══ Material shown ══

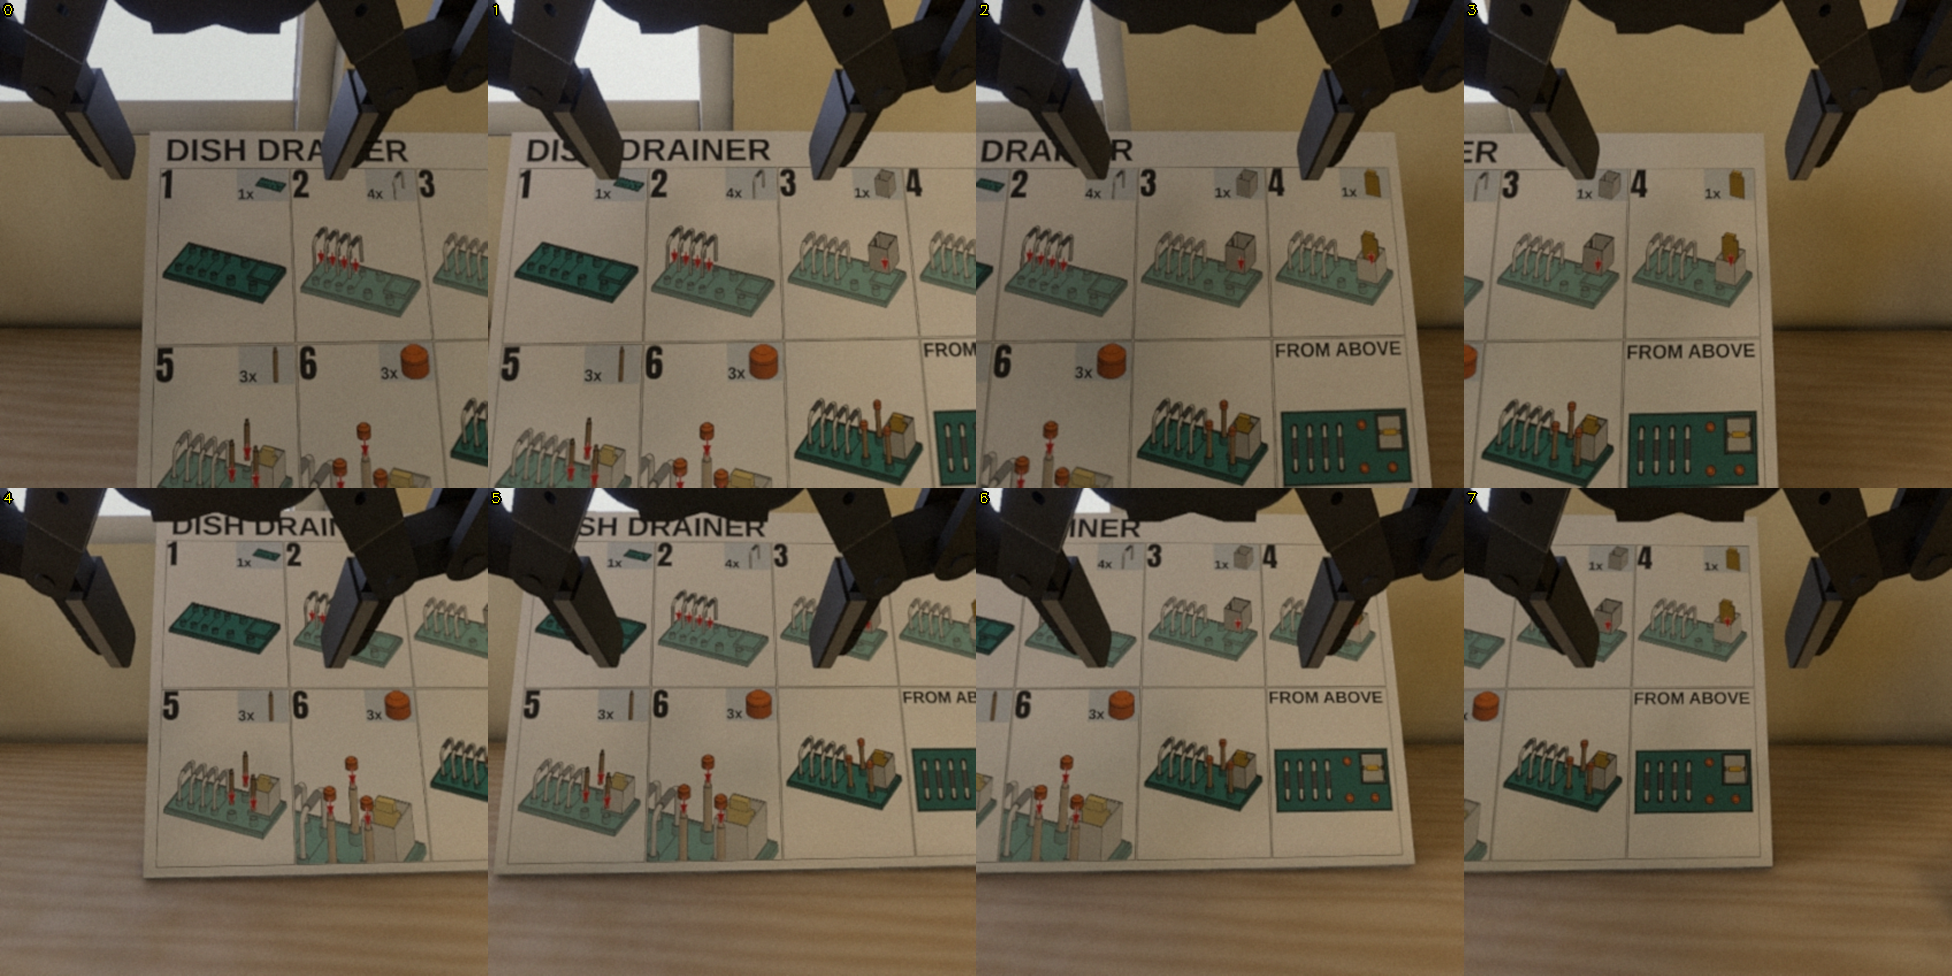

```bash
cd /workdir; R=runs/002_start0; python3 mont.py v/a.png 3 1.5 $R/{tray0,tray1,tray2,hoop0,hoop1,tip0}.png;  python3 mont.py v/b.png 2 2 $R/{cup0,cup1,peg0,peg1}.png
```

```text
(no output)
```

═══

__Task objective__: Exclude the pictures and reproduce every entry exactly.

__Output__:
```bash
cd /workdir; R=runs/002_start0; python3 mont.py v/a.png 3 1.5 $R/{tray0,tray1,tray2,hoop0,hoop1,tip0}.png;  python3 mont.py v/b.png 2 2 $R/{cup0,cup1,peg0,peg1}.png
```

```text
(no output)
```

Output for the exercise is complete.